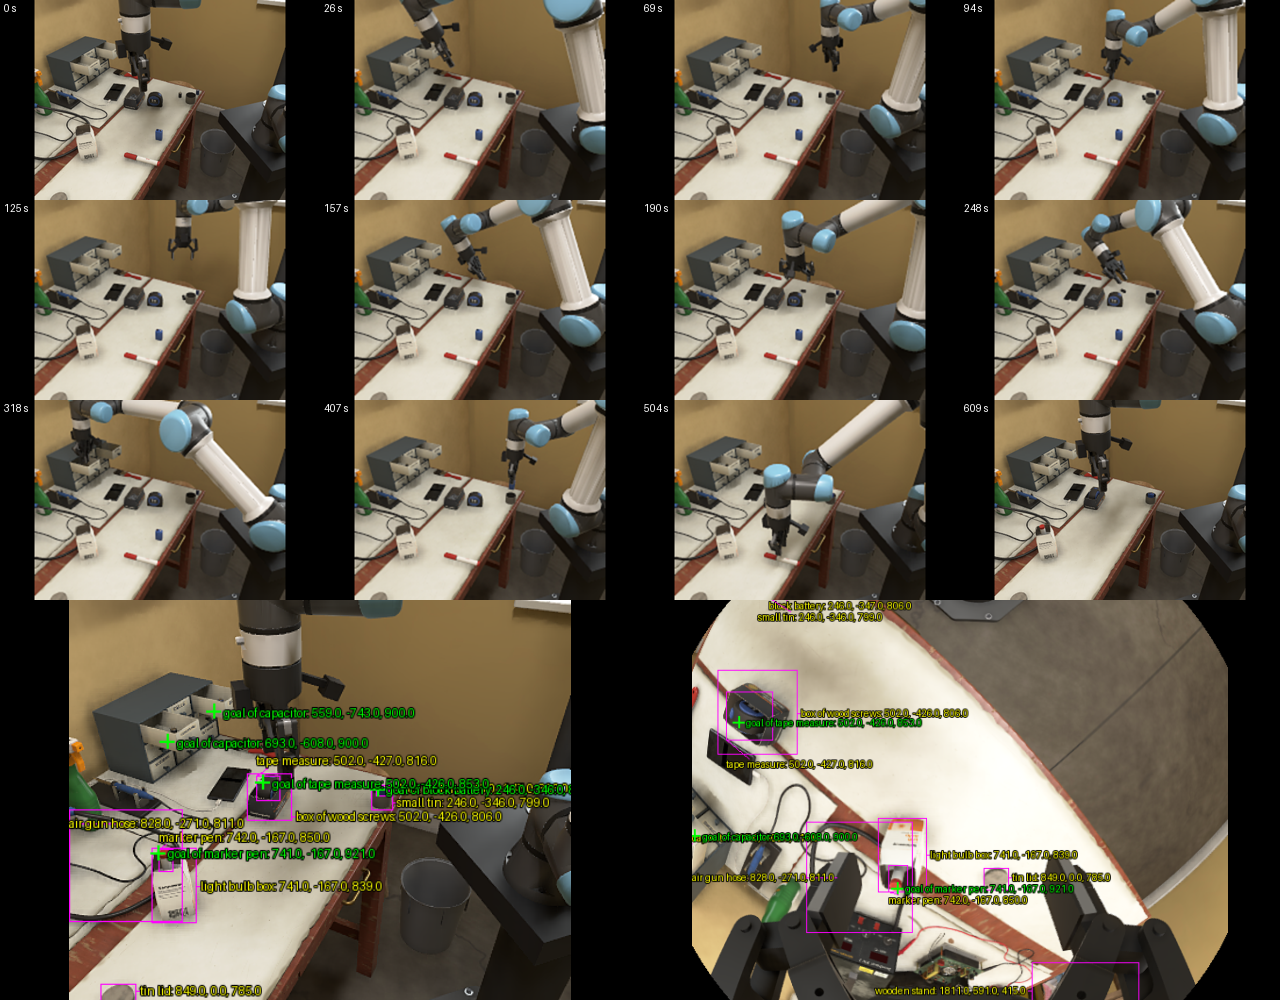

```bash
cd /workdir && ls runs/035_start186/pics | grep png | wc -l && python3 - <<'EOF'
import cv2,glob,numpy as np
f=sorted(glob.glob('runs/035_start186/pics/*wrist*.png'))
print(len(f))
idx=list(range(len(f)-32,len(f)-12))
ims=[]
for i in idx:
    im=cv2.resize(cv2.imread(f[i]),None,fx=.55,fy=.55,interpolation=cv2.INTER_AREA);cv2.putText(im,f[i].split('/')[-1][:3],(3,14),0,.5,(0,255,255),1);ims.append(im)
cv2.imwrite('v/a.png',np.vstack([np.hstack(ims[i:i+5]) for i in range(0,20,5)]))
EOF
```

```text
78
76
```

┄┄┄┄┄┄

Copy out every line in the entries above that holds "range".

idx=list(range(len(f)-32,len(f)-12))
cv2.imwrite('v/a.png',np.vstack([np.hstack(ims[i:i+5]) for i in range(0,20,5)]))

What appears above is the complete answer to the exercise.